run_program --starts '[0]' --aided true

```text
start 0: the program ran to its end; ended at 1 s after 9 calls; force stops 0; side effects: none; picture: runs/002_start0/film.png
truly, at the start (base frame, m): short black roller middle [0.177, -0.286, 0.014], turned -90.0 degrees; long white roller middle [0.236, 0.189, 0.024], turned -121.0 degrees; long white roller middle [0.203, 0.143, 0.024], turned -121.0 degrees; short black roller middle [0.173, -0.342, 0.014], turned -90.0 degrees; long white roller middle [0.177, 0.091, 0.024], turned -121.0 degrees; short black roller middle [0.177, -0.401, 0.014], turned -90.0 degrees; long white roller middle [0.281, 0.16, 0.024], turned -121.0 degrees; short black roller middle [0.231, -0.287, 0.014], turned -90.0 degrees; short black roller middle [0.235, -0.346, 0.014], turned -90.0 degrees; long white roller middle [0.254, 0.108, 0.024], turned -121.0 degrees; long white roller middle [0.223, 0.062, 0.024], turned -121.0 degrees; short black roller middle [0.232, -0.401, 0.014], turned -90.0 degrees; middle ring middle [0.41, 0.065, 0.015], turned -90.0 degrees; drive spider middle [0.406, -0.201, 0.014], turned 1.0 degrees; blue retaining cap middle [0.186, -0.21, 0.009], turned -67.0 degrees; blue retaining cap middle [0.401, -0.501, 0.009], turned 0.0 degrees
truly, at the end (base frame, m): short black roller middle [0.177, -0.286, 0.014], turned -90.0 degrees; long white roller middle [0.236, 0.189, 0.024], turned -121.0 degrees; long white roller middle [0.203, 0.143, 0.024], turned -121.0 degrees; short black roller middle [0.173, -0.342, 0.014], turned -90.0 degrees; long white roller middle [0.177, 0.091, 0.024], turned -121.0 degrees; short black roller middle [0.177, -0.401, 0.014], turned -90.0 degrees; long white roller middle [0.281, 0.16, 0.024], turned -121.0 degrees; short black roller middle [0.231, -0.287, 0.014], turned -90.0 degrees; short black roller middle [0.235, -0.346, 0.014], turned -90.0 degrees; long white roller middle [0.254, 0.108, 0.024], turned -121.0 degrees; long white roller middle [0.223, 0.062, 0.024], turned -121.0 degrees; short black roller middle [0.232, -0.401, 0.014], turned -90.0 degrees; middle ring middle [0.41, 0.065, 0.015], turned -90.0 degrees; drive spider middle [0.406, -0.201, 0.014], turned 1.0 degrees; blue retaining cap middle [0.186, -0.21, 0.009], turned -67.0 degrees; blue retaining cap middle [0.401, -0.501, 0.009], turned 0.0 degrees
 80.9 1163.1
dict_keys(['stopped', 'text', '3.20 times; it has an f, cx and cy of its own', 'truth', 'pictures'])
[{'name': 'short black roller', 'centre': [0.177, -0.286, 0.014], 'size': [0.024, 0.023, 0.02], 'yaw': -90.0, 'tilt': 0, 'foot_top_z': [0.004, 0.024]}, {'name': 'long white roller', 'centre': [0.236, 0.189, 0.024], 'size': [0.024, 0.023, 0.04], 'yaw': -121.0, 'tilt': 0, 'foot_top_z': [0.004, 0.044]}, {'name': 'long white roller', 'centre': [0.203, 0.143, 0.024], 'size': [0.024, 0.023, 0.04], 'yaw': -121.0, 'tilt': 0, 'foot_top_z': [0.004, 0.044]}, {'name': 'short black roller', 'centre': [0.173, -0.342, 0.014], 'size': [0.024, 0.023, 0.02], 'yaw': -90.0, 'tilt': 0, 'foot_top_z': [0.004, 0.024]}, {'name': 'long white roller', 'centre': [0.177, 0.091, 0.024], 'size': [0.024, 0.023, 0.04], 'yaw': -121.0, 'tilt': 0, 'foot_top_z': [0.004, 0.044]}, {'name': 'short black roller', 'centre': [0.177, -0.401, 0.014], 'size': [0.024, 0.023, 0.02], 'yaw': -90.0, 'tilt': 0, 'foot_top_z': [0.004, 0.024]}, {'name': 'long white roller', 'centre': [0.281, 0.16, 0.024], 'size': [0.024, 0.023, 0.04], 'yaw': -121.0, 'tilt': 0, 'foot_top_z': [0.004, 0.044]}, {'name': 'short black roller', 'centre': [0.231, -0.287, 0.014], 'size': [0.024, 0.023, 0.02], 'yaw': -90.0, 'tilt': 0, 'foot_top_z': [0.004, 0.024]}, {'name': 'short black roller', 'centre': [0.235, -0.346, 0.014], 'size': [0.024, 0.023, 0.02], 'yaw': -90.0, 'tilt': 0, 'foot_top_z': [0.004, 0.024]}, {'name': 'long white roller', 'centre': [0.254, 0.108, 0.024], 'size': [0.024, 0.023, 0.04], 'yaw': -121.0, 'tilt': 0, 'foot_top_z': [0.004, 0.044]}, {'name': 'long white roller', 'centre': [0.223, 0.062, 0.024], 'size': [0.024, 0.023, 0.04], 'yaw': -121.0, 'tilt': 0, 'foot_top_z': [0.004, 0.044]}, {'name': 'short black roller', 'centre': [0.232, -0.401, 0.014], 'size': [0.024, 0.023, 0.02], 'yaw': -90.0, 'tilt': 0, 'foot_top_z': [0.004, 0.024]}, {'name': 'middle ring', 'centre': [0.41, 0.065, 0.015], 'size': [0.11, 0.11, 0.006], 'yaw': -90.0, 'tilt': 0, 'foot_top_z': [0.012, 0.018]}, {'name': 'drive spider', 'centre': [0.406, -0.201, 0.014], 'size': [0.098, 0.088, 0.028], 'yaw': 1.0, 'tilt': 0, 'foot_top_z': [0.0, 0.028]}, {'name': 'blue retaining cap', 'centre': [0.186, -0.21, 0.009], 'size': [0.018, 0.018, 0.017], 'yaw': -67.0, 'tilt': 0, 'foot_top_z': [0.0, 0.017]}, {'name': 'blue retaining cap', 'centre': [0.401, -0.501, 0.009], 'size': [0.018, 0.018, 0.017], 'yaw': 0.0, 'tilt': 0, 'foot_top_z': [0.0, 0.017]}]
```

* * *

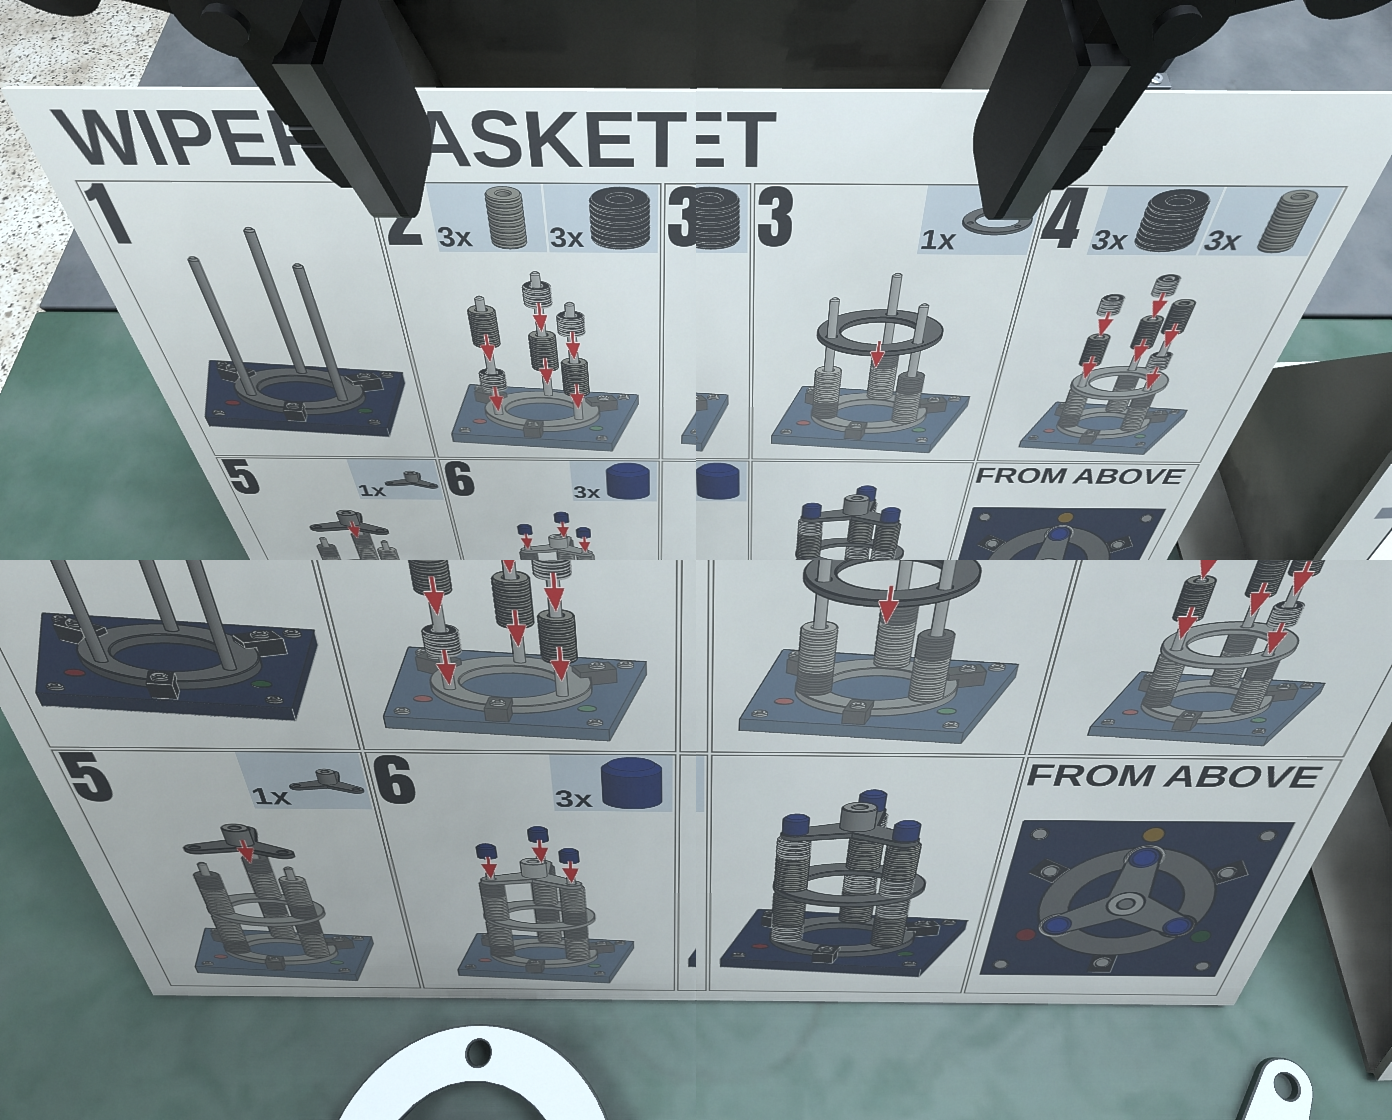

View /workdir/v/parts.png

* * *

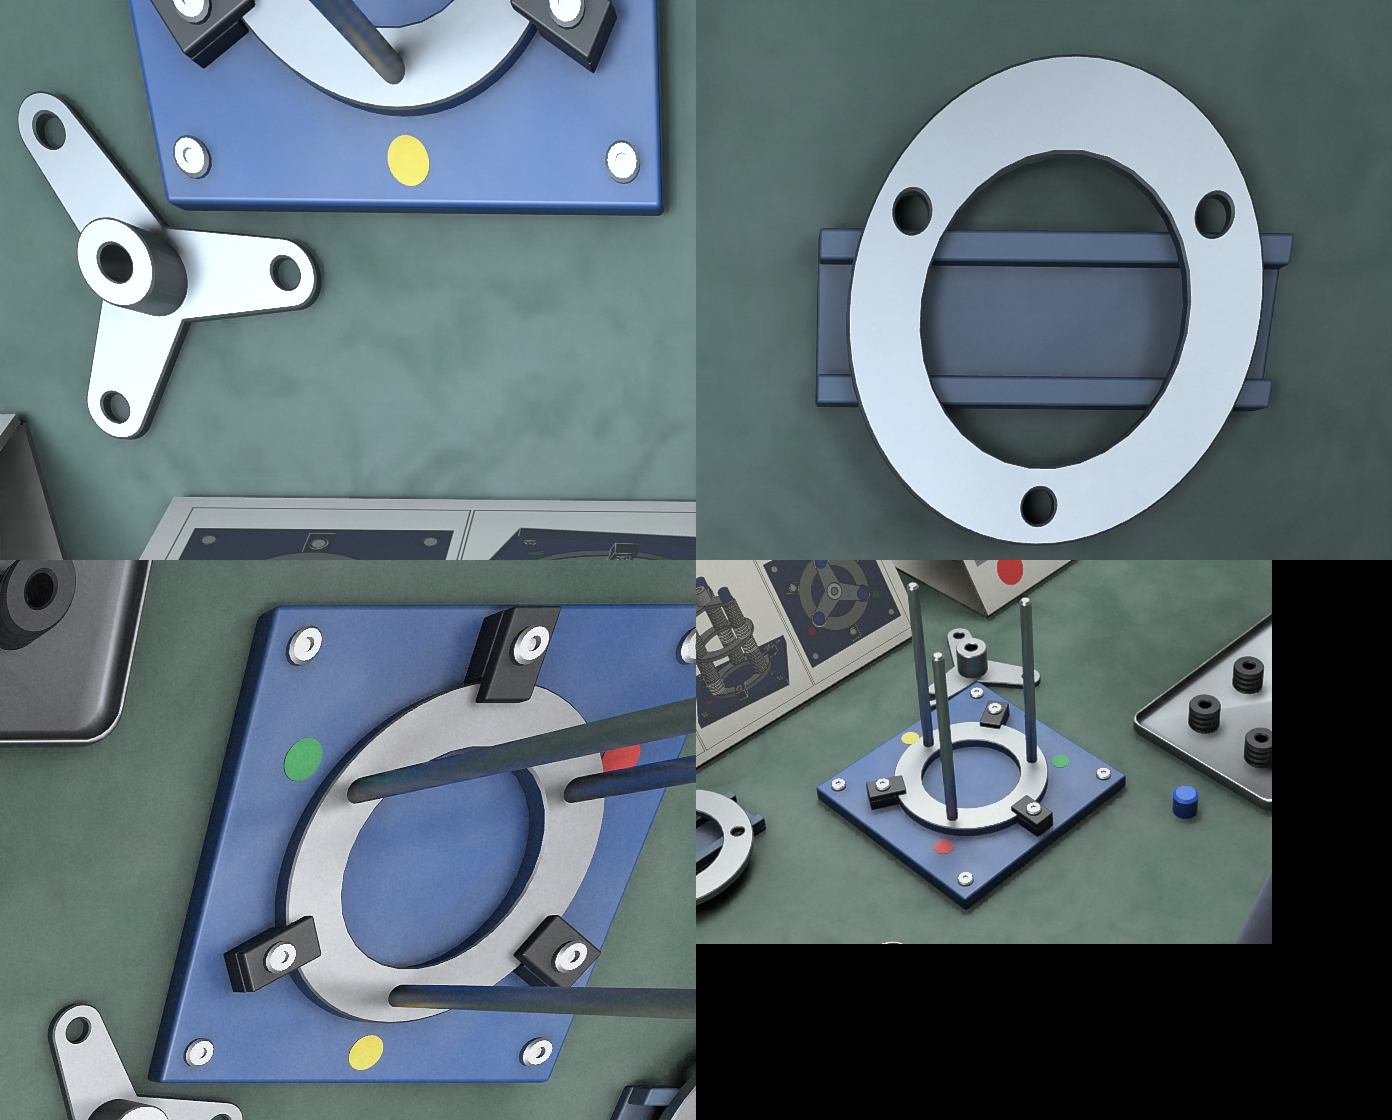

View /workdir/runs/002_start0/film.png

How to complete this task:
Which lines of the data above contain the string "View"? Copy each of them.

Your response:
View /workdir/v/parts.png
View /workdir/runs/002_start0/film.png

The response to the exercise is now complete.